Team:Queens Canada/Safety/Lab


Safety Proposal

We feel confident that our project does not pose a risk to ourselves, to the public, or to the environment. C. elegans, our chassis, is not a human pathogen. Working with C. elegans carries very little risk to researchers, and BSL-1 level laboratory clearance is satisfactory for work with this organism. Furthermore, microinjection of extrachromosomal arrays reduces the worm’s fitness. So, if a transgenic worm were to escape into the outside environment, it would be unlikely to have a selective advantage over wild-type worms. As well, our biobricks do not provide the worm with any selective advantages. In fact, they may reduce fitness by forcing the worm to chemotax toward naphthalene, a toxic chemical. In addition, there are a number of germline mortal C. elegans mutants. If our transgenic worm were to be used in the field, we would ensure that it contained a germline mortal mutation.

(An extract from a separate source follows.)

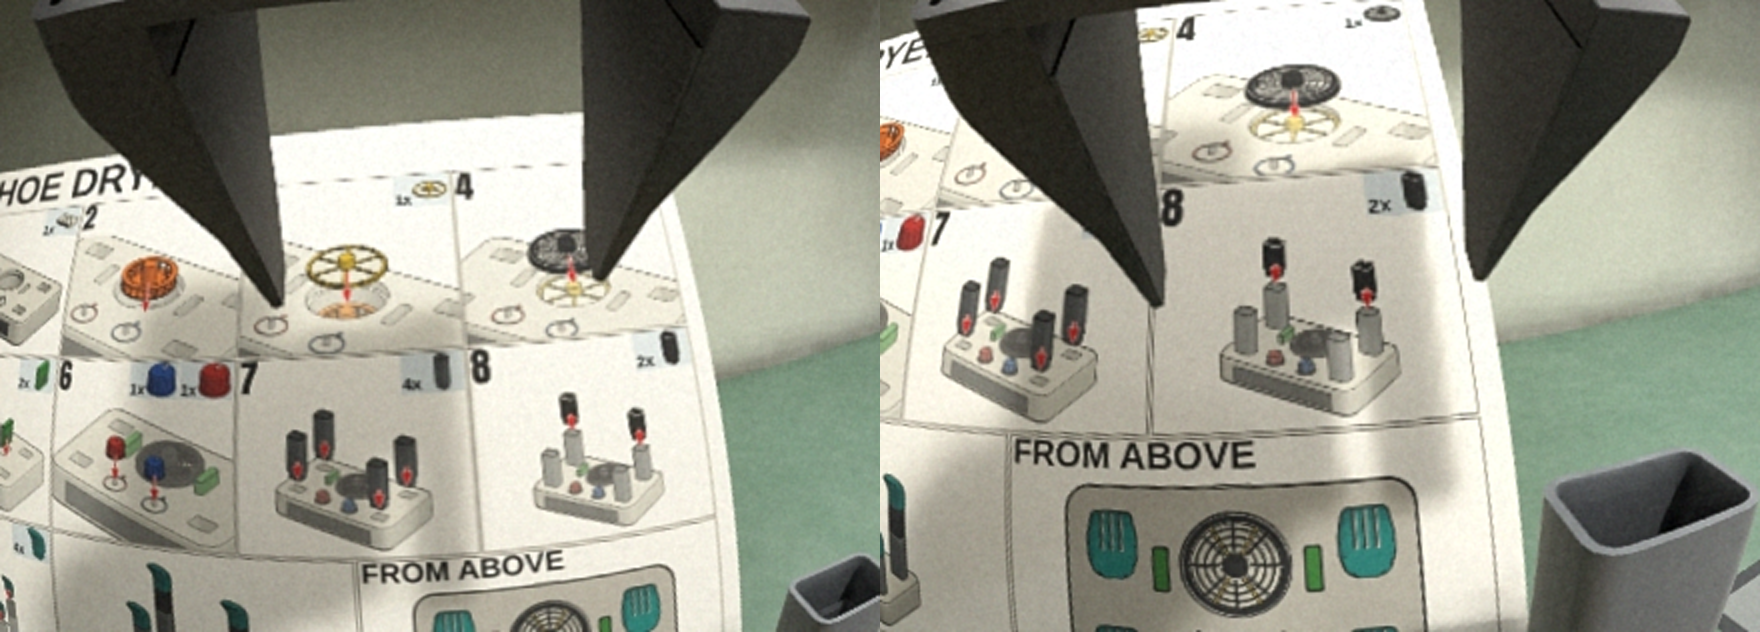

As a machine designed to chemotax toward toxic compounds, our organism poses little threat to the environment. Our transgenic worm could prove beneficial to the environment if we succeed in engineering it to degrade naphthalene. By extension, our organism could also prove beneficial to human health. We feel it is unlikely that a mutation in any of our biobricks would result in harm to humans or the environment. Mutations in our biobricks would lead to deactivation of our imported GPCRs, and  we would not expect this to alter the ability of the worm to survive and out-compete other organisms. Overall, C. elegans can be considered safer than E. coli, the standard synthetic biology chassis, because the worm is not capable of horizontal gene transfer.

Drs. Ian Chin-Sang and Kenton Ko are two of the team’s Faculty Advisors this year, and have provided the team with lab space in which we conduct all of our wet work. They are both members of the Queen’s Biohazards Committee and have ensured that we work within the appropriate biosafety regulations. Furthermore, all of our team members have undergone WHMIS and radiation safety training. Safety is one of our top priorities.